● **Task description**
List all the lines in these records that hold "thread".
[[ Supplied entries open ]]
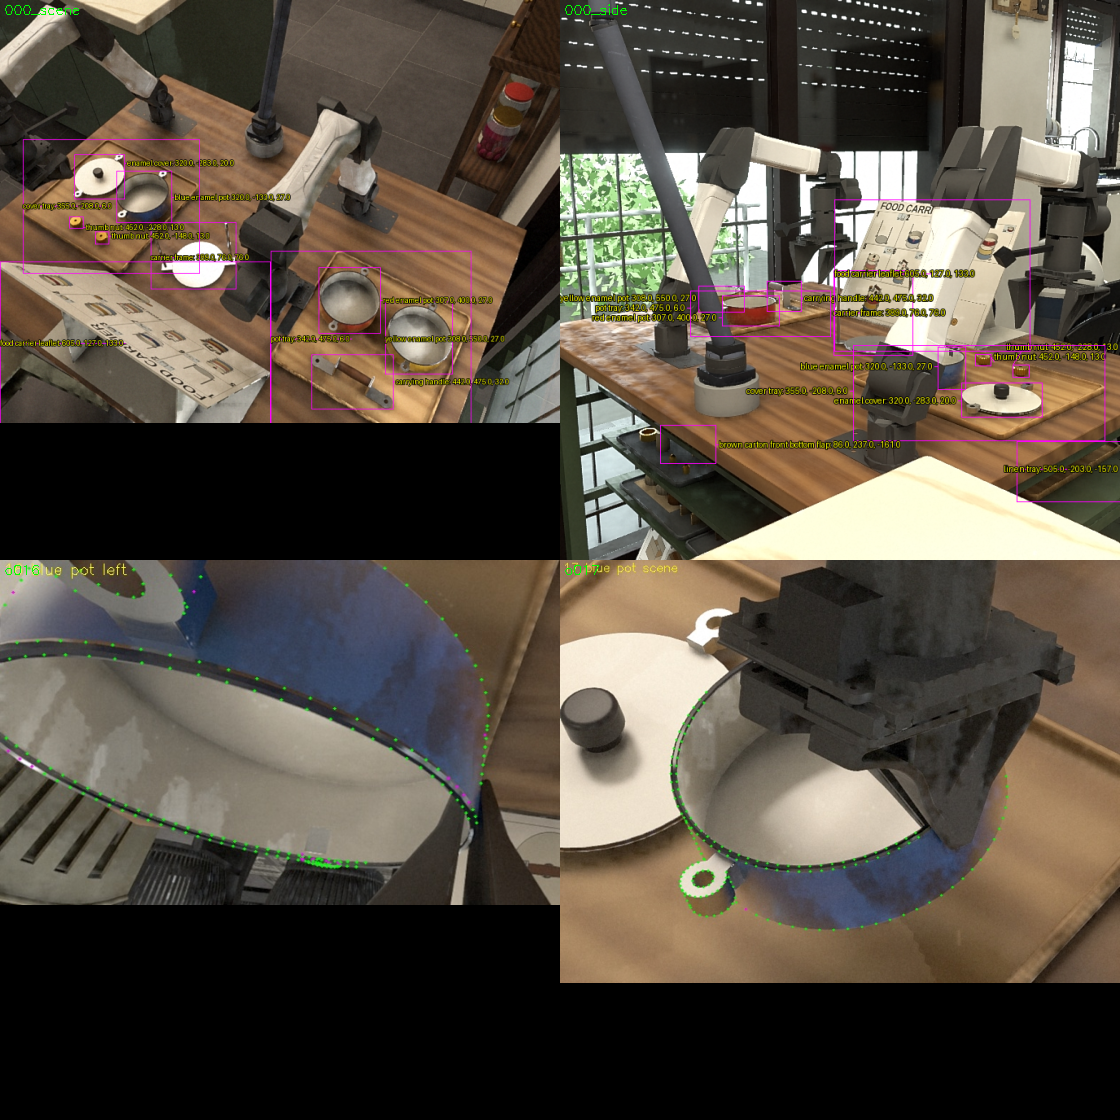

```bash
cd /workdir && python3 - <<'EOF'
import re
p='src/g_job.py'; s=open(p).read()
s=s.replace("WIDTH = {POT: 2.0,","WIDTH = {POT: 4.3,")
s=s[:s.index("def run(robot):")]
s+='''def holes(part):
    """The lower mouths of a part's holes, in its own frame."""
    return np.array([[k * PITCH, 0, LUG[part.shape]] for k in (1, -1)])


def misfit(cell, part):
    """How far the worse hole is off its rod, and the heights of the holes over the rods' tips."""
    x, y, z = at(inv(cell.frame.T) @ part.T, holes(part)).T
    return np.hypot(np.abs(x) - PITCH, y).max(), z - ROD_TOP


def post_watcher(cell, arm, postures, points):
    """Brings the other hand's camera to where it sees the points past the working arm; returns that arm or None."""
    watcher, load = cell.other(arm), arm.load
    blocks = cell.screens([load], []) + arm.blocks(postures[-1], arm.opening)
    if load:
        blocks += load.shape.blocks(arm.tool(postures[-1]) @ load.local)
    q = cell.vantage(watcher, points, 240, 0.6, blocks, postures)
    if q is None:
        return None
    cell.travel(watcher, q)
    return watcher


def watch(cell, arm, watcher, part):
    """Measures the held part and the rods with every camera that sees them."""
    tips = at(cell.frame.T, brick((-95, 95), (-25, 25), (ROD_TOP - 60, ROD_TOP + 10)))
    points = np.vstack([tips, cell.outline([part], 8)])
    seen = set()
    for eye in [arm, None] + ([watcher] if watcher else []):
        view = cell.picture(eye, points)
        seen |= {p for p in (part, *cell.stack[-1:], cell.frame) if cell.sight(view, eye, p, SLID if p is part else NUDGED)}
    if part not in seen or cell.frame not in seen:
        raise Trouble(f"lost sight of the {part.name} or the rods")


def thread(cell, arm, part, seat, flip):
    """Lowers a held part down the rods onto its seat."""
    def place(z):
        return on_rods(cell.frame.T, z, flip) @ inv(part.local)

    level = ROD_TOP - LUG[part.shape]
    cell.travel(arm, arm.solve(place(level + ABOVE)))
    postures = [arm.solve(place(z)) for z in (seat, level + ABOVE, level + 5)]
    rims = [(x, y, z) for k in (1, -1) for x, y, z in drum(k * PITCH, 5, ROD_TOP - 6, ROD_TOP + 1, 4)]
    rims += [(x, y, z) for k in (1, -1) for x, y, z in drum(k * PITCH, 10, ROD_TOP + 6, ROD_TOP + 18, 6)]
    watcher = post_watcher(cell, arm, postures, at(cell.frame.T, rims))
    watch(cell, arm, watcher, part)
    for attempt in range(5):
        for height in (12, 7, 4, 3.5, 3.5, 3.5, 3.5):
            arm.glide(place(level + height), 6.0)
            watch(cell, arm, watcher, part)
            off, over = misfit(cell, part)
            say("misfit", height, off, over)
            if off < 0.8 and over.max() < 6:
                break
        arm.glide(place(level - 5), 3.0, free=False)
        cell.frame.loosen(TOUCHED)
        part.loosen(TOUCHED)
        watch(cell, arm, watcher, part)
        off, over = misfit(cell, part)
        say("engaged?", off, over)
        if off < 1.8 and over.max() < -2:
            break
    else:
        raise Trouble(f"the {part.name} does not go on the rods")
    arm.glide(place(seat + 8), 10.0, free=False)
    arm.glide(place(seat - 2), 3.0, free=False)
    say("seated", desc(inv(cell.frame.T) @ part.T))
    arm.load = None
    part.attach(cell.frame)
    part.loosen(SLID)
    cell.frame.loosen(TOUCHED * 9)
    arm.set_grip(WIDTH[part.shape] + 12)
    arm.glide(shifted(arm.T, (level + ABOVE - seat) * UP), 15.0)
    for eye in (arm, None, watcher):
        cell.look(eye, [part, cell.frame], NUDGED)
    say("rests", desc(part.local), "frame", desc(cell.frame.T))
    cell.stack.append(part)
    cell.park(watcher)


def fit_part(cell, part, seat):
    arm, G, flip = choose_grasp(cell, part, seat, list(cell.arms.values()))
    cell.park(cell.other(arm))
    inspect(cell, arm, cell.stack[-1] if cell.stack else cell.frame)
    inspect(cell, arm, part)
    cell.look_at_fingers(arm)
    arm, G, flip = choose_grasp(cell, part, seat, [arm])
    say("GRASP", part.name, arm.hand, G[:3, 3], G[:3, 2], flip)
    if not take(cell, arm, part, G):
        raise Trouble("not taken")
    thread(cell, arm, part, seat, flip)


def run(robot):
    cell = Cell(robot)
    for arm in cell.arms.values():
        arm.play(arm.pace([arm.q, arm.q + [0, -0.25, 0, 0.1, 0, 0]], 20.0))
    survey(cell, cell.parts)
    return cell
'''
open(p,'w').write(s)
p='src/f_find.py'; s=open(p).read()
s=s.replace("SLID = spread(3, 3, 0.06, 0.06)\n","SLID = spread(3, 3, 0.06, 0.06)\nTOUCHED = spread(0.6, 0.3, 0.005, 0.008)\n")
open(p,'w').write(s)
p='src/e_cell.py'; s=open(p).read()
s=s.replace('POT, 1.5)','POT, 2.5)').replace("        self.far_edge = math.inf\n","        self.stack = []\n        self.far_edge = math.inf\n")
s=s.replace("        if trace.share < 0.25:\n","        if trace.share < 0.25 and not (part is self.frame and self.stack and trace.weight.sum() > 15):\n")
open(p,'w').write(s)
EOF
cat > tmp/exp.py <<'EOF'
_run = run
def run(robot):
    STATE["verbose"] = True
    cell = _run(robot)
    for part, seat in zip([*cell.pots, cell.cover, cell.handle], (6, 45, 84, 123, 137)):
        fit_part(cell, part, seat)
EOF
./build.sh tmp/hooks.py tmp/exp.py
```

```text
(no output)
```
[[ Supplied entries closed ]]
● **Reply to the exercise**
def thread(cell, arm, part, seat, flip):
    thread(cell, arm, part, seat, flip)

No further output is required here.